Strategie der schnellen Aufmerksamkeit?
Nicht zum ersten Mal provoziert die AfD damit mit Aussagen eine breite Öffentlichkeit – und relativiert die markigen Sprüche darauf wieder. Zu Beginn des Jahres liess beispielsweise Vorsitzende Petry verlauten, im Notfall müssten die Behörden Flüchtlinge an der Grenze unter «Einsatz von Waffengewalt» an der Einreise hindern. Als die Welle der Empörung anschwoll, gab sie an, das heisse nicht, dass man tatsächlich schiesse, man könne mit Waffen auch einfach drohen.
Ist die Provokation mit anschliessender Relativierung also nichts anderes als eine Strategie, um möglichst viel Aufmerksamkeit zu generieren? SRF-Korrespondent Adrian Arnold bezweifelt, dass das im aktuellen Fall so ist: «Gauland hat mit dem Satz ein klares Eigentor geschossen.»
Bei der Flüchtlingsfrage habe die Partei auf eine grundsätzlich negative Stimmung in der Bevölkerung zählen können. Die Fussballnationalmannschaft aber stehe symbolisch für «das Multikulti-Deutschland, das zusammen Erfolg hat, in der Wirtschaft wie im Fussball». Mit seiner Äusserung habe Gauland also eine «heilige Kuh» angegriffen, die auch bis in die AfD-Wählerschaft als solche wahrgenommen werde. Auch die Reaktion Petrys zeige dies: «Sie hat den Satz offensichtlich nicht sonderlich klug gefunden.»

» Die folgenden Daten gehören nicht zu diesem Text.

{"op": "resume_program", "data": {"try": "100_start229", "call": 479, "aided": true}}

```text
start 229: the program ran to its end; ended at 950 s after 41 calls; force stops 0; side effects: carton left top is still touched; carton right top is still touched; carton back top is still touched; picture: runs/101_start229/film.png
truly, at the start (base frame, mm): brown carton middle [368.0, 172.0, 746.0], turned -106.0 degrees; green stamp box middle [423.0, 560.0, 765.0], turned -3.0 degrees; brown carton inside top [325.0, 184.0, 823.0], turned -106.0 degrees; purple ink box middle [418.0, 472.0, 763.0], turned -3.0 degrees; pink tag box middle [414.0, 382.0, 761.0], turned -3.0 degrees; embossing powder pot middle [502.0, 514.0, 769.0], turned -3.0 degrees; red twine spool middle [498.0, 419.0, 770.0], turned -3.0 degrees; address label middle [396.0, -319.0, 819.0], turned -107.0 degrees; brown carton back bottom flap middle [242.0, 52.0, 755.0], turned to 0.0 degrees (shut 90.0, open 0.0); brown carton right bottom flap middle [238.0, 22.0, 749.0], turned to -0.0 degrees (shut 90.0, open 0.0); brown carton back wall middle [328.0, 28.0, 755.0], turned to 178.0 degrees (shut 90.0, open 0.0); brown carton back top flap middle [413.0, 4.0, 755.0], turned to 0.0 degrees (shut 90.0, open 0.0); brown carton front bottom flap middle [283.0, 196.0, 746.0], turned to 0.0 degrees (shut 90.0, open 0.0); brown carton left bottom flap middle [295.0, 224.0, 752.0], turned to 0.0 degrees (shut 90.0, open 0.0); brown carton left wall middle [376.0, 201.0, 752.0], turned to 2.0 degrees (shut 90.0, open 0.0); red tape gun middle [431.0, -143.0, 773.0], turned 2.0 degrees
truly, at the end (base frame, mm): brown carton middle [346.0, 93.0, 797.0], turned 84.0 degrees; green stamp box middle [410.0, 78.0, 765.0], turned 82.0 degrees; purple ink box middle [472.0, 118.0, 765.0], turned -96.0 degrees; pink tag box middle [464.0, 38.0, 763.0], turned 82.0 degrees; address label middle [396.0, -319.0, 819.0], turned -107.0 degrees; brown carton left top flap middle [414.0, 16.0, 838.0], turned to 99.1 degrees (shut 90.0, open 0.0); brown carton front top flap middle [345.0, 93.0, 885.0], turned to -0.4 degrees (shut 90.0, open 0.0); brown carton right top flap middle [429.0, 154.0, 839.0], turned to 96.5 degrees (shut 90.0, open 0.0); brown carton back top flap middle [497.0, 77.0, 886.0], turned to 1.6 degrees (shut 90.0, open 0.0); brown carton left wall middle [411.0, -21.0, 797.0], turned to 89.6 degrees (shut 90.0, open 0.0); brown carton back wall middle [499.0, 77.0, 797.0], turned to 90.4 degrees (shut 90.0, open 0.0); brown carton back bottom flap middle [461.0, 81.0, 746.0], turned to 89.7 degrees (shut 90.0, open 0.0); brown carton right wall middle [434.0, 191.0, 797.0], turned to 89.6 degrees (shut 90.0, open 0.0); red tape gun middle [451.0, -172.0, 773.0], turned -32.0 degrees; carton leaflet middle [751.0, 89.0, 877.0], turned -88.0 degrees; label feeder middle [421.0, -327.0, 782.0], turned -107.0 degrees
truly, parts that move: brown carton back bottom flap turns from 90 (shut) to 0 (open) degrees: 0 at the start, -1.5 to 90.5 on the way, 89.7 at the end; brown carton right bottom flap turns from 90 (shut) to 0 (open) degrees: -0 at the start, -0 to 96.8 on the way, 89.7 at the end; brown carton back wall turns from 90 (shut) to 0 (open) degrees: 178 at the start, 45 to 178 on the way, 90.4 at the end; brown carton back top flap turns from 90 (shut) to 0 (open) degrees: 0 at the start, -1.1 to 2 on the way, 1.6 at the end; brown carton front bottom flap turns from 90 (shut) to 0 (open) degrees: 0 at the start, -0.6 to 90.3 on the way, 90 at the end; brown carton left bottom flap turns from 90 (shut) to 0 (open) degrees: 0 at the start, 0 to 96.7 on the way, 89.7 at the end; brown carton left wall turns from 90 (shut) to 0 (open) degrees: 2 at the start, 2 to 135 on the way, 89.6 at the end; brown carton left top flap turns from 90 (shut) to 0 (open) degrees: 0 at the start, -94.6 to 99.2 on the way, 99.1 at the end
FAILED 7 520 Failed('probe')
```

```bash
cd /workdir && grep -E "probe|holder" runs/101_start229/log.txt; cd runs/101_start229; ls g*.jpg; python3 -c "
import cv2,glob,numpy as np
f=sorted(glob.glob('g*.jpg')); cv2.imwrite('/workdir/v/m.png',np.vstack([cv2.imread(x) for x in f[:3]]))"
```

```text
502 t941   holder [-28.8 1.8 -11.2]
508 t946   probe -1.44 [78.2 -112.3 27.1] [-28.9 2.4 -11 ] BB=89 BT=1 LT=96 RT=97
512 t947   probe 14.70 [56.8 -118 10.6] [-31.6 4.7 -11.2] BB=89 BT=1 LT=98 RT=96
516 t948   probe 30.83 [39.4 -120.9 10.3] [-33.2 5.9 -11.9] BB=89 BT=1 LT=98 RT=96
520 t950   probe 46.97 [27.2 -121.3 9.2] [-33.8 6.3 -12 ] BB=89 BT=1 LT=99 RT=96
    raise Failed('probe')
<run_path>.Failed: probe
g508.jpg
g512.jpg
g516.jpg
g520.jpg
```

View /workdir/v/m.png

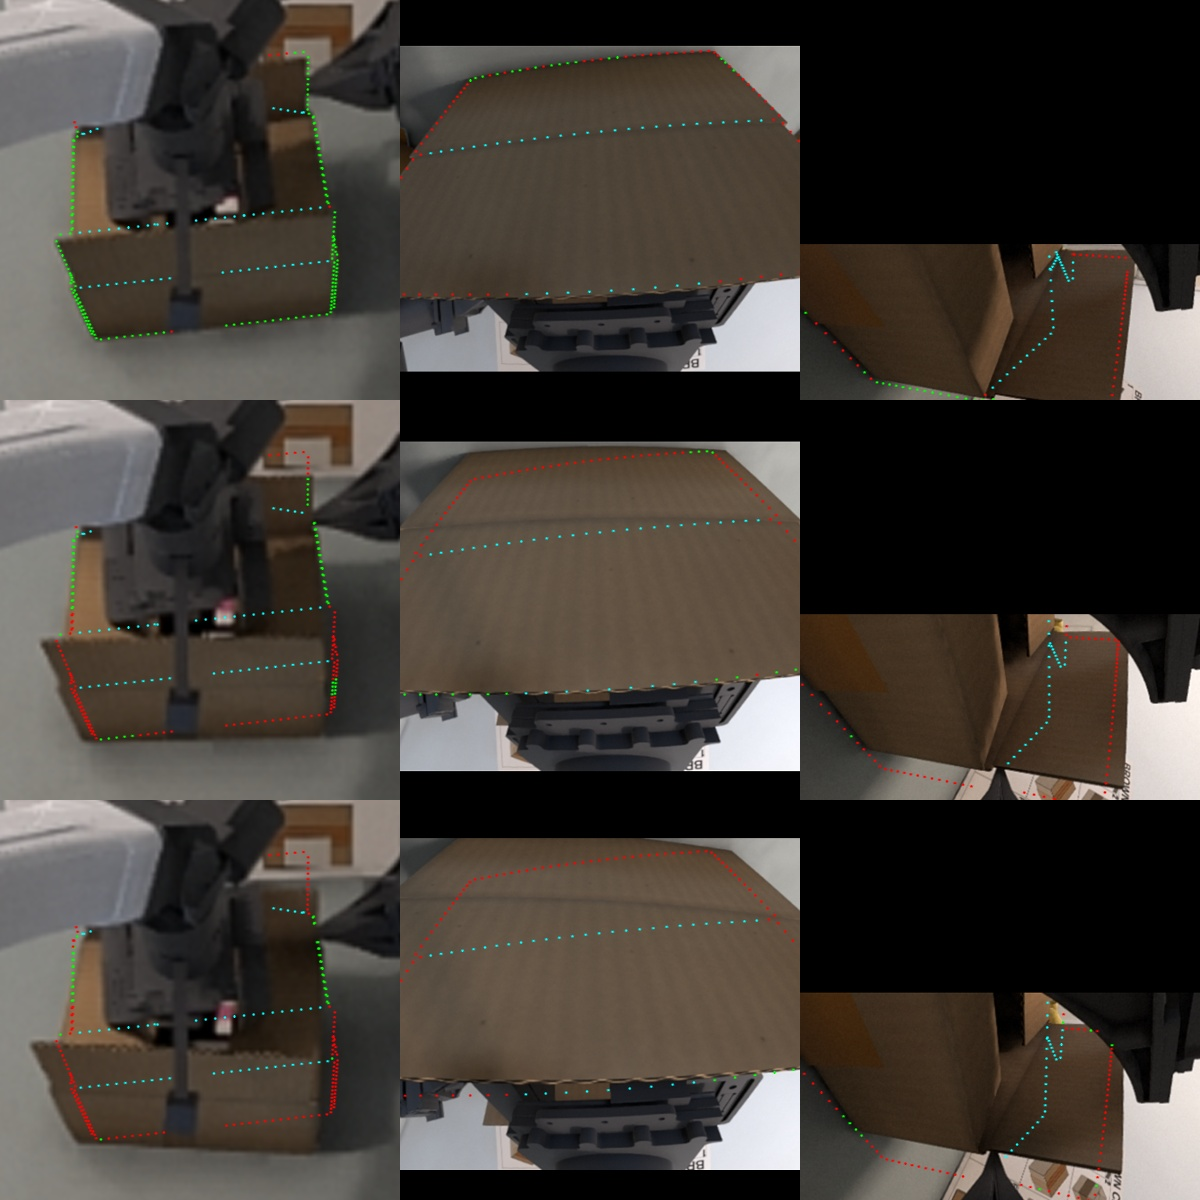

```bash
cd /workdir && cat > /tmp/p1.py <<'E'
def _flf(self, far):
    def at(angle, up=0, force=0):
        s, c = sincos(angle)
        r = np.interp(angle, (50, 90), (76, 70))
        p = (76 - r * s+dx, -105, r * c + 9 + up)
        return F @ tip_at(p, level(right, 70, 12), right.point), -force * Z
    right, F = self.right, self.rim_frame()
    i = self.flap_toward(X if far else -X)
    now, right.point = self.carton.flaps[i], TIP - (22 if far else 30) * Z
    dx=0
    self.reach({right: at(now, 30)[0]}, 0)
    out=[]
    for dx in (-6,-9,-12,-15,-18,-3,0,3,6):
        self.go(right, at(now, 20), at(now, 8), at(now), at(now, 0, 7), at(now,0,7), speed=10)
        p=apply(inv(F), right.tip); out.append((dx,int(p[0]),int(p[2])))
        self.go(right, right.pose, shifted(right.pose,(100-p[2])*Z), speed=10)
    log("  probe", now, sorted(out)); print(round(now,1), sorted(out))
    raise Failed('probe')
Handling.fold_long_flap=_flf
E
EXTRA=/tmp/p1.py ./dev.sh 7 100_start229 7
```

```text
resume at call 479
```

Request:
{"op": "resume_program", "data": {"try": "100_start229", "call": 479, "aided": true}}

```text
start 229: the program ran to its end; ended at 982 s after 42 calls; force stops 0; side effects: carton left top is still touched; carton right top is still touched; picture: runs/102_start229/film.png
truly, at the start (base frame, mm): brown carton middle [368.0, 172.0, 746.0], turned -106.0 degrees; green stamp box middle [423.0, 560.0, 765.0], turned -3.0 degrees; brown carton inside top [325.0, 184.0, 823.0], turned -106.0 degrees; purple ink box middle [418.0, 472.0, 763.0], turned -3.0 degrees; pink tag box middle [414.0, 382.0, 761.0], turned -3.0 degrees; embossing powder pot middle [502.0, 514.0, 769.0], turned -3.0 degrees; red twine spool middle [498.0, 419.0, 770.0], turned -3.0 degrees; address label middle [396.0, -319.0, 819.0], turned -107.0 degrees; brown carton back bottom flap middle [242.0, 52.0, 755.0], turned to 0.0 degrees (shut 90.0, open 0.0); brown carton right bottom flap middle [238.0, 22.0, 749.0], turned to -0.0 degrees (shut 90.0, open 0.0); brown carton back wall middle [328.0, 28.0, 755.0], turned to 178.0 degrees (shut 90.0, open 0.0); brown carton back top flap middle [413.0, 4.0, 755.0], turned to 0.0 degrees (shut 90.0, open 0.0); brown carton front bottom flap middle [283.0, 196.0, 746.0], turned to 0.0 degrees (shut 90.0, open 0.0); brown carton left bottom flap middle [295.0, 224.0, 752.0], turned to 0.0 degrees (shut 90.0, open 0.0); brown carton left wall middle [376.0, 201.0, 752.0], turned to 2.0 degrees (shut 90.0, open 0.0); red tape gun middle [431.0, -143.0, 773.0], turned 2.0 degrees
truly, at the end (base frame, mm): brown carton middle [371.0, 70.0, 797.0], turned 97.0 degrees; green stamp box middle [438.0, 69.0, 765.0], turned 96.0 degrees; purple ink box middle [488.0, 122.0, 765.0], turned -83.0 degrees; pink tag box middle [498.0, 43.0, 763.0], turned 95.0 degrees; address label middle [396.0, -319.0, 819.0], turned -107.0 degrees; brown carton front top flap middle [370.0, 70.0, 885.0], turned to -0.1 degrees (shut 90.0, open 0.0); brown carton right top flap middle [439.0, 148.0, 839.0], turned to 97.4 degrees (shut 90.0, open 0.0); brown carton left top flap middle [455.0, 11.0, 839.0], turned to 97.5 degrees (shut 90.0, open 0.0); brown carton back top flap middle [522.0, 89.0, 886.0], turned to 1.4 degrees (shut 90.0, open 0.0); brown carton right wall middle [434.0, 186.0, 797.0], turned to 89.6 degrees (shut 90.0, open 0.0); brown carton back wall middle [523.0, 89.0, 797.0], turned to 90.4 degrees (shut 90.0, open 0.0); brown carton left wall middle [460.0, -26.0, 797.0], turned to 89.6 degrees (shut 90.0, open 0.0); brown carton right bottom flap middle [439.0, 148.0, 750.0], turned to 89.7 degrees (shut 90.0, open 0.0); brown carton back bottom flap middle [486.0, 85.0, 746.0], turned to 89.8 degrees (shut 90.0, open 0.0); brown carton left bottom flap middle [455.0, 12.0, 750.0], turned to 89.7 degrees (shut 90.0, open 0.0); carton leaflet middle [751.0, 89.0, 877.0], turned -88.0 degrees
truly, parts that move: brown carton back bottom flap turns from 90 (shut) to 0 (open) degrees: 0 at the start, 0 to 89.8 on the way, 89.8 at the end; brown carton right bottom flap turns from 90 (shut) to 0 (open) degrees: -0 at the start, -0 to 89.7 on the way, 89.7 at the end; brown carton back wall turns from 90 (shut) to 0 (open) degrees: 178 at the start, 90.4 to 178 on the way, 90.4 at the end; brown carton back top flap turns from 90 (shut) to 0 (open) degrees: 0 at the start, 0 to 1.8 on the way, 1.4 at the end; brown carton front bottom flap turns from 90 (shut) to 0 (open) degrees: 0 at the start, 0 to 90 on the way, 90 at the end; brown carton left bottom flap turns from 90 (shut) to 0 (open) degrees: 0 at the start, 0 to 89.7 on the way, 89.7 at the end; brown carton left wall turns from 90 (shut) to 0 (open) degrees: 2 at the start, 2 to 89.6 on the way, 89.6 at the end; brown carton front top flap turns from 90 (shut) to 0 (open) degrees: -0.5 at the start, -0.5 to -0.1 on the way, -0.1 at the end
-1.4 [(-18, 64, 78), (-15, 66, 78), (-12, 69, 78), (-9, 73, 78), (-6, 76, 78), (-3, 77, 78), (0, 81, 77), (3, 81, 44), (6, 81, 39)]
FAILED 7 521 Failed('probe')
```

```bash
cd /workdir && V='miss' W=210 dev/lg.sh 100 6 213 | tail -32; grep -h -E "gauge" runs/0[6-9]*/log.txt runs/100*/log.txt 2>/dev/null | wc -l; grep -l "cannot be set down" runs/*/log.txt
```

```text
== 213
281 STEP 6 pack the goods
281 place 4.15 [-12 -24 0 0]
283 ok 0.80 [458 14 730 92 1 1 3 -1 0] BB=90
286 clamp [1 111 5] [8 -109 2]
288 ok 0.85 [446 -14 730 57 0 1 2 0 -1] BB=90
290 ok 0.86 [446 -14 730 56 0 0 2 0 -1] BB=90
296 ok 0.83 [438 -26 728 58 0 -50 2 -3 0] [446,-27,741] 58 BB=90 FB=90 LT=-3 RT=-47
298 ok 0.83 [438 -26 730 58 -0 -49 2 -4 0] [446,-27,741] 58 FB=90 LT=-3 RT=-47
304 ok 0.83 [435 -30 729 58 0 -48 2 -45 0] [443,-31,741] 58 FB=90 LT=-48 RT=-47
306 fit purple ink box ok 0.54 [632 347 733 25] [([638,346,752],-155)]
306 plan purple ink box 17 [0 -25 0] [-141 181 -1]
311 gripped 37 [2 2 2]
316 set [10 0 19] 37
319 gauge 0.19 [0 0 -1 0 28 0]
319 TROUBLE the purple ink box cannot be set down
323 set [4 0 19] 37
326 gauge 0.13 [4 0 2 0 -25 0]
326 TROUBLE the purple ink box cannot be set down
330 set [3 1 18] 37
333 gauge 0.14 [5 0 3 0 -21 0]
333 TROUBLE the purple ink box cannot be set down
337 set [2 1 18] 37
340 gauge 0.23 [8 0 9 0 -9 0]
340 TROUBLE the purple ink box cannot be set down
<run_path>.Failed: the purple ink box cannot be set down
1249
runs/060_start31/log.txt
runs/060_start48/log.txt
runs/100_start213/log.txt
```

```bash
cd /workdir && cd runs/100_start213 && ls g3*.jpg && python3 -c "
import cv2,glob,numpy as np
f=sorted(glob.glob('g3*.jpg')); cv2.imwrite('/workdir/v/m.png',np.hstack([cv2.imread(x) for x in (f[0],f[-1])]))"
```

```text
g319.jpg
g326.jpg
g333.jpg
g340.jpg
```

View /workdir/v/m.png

Medienbashing und interner Machtkampf
Allerdings zeige das Beispiel eine ganz andere Strategie exemplarisch auf, so Arnold: Indem die Medien so dargestellt würden, als verdrehten sie die eigentliche Aussage oder schrieben gar gänzlich Ungesagtes, wolle die AfD «die vierte Gewalt aushebeln». Die eigenen Anhänger «immunisiert die Partei so gegenüber Kritik aus den Medien, und dies ganz einfach mit dem Vorwurf der Lügen-Presse».
Zudem zeige sich im aktuellen Fall auch der Machtkampf innerhalb der AfD-Führung erneut deutlich, erklärt Arnold: Auf der einen Seite stehe hier Petry, auf der anderen Seite Gauland und Bundessprecher Jörg Meuthen. Beiden sei Petry «zu machtversessen, sie wollen sie loswerden».
Vor allem auch im Hinblick auf die Ausmarchung eines Spitzenkandidaten für die Bundestagswahlen im September 2017. «Mit ihrer Distanzierung hat Petry nun die Chance genutzt, Gauland eins auszuwischen.»
Fussballstar Boateng nimmt die ganze Geschichte offenbar nicht sonderlich mit. Nach dem Testspiel der Nationalelf gegen die Slowakei nahm er nur kurz Stellung zu Gaulands Worten: «Traurig, dass so etwas heute noch vorkommt.»